I posted a friendly ride request, remembering to include a photo of my smiling self and plenty of details. The clientele soon revealed its reliability as offers rolled in for wrong days and even different destinations to what I’d specified. Eventually though some guy got in touch and he at least had the basics straight.
As the planning conversation unfolded, the anonymous messenger revealed an increasingly creepy side. Things culminated in him suggesting we get a motel room together. Ahh, petrol money AND free gay sex. Ambitious, sir.
I abandoned that option and instead agreed to a ride with a girl about my age who said she was a friendly and seasoned hitch-hiker herself.
Seasoned she was. She had spent the last eight years of her life with no fixed address, endlessly criss-crossing the country with friends and strangers, going wherever life and the road took her. She had recently gotten out of jail in West Virginia for possession of weed. With her newfound freedom she had immediately driven to Oregon to get work at the weed harvest, then had headed up to Portland to break into the stripping scene (with great success).

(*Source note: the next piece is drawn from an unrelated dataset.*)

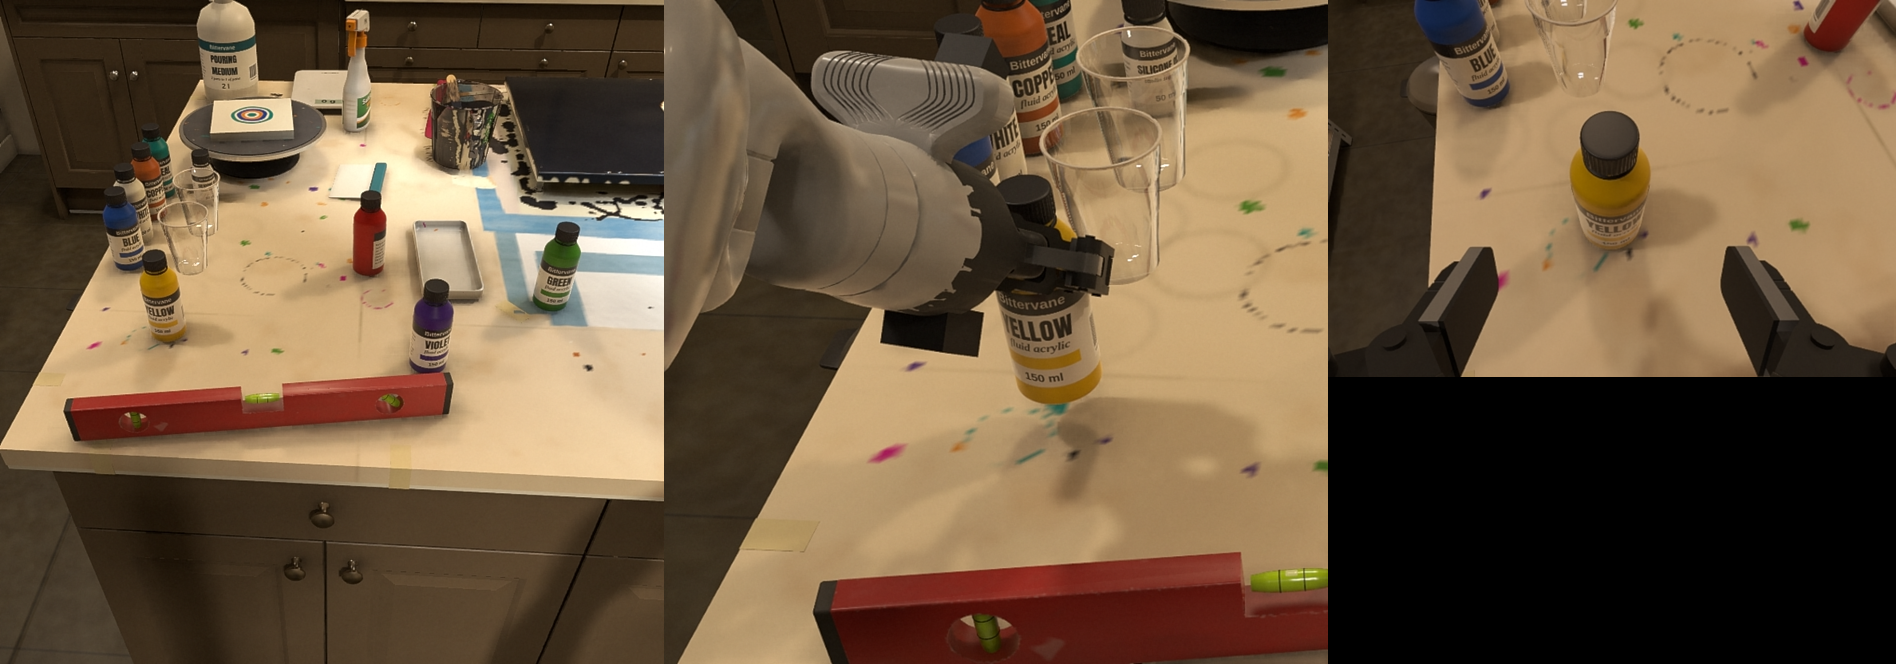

I recognised the valuable life sample size that she represented. I asked, in all her time hitch-hiking, had she had any scary or bad experiences? Steering down the freeway with one hand, taking a puff of her joint, she considered for a moment. “There was this one truckie guy who made an inappropriate suggestion. I just said I wasn’t interested though, and he let it go.” So there you have it from the horse’s mouth. Hitch-hiking could even be nicer than public transport.
I ended up becoming Facebook friends and penpals with several of the colourful and crazy people whom I hitched lifts from. Honestly, it was one of the best parts of the entire trip. So I say to you, as long as you come prepared, and make sure you always know where your towel is, hitch-hiking could just be the highlight of your next unexpected journey.